Aleksander Damnjanović Nilsson

Personal information
- Full name: Freddy Aleksander Damnjanović Nilsson
- Date of birth: 5 September 2002 (age 23)
- Place of birth: Malmö, Sweden
- Height: 1.78 m (5 ft 10 in)
- Position: Midfielder

Team information
- Current team: Halmstad
- Number: 25

Youth career
- 0000–2021: Malmö FF

Senior career*
- Years: Team / Apps / (Gls)
- 2021–2022: Malmö FF / 0 / (0)
- 2021: → Jammerbugt (loan) / 13 / (0)
- 2022: → Sandefjord (loan) / 15 / (0)
- 2022–2024: Sandefjord / 39 / (5)
- 2025–: Halmstad / 19 / (0)

International career^{‡}
- 2017: Sweden U15 / 4 / (0)
- 2018: Sweden U16 / 7 / (0)
- 2018–2019: Sweden U17 / 15 / (1)
- 2020: Sweden U18 / 2 / (0)

= Aleksander Damnjanović Nilsson =

Swedish footballer (born 2002)

Freddy Aleksander Damnjanović Nilsson (born 5 September 2002) is a Swedish footballer who plays as a midfielder for Halmstad.

==Club career==
Born in Malmö, Damnjanović Nilsson started his career with Malmö FF. In the fall of 2021, he was loaned out to Jammerbugt in Denmark.

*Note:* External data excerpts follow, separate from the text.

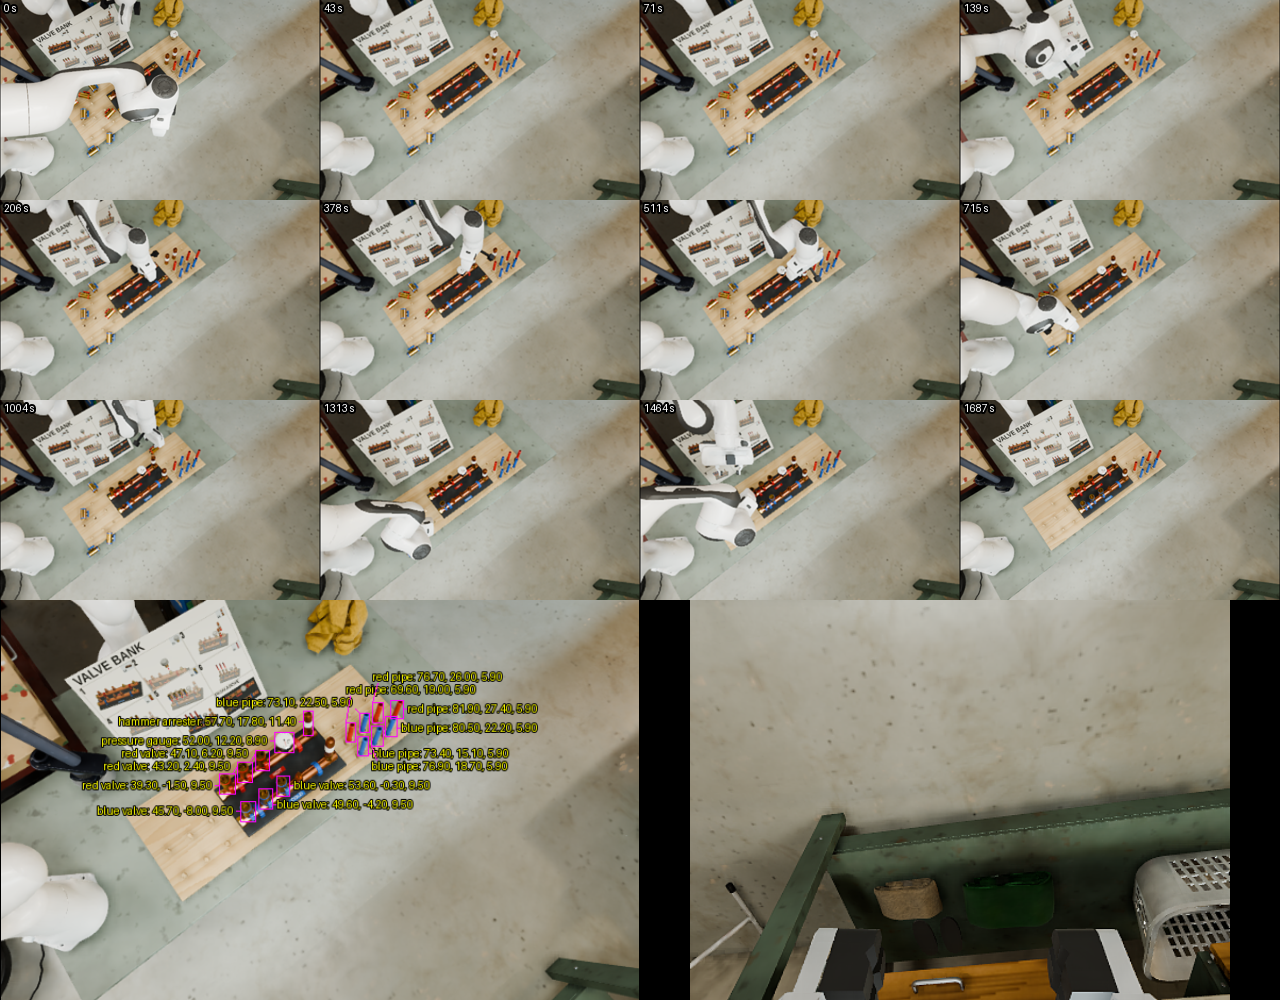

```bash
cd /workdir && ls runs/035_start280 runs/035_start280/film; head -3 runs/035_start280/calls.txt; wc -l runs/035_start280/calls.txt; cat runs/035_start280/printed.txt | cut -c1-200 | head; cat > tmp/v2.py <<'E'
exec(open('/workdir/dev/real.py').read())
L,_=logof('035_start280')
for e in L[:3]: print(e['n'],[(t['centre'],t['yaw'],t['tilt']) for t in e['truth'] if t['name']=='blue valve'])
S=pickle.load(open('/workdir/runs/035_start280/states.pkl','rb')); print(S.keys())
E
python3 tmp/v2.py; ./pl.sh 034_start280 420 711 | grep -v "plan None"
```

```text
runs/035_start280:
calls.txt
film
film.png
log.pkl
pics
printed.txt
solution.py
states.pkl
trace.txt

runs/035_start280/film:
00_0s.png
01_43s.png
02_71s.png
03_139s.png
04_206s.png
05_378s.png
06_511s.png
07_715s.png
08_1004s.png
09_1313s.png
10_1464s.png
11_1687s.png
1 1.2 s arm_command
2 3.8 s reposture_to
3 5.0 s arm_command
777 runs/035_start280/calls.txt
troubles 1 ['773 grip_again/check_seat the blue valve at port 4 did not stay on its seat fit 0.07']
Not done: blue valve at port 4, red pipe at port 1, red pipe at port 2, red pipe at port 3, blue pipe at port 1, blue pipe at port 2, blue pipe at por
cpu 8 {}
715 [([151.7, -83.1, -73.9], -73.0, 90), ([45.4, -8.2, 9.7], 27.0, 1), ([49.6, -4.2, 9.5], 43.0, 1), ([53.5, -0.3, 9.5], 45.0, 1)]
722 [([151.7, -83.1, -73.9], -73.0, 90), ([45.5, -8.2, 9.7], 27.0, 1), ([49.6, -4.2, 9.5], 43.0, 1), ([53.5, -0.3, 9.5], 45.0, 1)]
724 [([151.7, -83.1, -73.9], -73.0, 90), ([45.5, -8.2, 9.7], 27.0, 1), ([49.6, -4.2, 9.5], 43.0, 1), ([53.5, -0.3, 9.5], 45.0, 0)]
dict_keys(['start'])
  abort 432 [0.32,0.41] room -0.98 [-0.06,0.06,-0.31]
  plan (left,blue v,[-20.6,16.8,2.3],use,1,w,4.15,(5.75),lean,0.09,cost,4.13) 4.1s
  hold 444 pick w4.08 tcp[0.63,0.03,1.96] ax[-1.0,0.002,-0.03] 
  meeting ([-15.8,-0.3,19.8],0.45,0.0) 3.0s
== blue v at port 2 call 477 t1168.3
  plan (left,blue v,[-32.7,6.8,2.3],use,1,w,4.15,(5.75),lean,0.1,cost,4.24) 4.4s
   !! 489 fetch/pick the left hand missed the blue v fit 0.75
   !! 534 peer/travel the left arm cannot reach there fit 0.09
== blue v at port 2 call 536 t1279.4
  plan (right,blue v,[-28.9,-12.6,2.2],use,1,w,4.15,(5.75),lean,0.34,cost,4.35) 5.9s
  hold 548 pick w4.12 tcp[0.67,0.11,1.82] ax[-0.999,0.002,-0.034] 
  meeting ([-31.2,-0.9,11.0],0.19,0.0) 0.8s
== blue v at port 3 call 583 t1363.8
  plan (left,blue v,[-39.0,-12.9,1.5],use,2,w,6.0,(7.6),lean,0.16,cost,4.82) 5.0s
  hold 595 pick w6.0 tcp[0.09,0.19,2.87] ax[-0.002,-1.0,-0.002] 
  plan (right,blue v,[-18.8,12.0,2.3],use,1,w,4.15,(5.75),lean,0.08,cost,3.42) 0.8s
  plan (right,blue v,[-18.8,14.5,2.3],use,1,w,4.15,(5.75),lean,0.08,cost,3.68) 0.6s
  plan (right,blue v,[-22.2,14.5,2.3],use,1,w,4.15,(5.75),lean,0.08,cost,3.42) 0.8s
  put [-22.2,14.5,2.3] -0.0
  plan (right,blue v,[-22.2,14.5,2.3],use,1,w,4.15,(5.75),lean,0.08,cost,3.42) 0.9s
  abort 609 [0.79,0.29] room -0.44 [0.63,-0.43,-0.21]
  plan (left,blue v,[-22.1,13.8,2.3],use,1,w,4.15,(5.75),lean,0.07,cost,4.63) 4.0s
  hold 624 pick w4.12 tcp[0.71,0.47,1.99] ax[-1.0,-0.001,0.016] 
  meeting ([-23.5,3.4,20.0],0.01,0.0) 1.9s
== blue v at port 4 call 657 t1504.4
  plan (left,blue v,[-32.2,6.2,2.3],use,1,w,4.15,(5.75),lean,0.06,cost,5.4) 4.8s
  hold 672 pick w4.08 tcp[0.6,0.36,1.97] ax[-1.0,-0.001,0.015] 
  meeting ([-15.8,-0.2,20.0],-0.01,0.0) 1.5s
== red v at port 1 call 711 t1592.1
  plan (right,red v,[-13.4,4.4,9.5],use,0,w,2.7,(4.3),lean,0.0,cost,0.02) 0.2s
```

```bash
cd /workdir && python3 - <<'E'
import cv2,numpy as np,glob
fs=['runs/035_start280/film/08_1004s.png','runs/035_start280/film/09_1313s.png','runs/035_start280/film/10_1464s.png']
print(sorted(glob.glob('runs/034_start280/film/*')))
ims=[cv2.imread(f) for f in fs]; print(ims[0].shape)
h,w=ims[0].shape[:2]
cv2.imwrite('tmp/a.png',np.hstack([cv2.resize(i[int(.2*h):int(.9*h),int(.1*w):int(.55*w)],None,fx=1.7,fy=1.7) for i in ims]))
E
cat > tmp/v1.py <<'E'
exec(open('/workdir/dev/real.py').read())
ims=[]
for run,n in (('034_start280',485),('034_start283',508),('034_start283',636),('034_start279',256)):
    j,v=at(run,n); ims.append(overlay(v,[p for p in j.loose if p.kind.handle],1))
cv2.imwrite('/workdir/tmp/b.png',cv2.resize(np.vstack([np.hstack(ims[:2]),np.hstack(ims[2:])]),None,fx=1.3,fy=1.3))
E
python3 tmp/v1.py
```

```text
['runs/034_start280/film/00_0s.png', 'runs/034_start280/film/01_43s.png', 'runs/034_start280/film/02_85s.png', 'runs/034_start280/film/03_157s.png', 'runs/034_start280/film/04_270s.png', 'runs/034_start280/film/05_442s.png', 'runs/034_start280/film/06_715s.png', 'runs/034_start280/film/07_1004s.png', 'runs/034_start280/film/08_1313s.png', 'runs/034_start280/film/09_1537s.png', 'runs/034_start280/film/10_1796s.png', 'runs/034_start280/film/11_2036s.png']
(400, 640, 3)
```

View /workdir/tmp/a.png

In March 2022, he moved to Sandefjord on loan until August 2022. When the loan ended, he joined the club permanently with a contract until the end of the 2024 season. On 3 April 2022, he made his Eliteserien debut in a 3–1 win against Haugesund.

==International career==
Damnjanović Nilsson has represented Sweden from under-15 to under-18 level.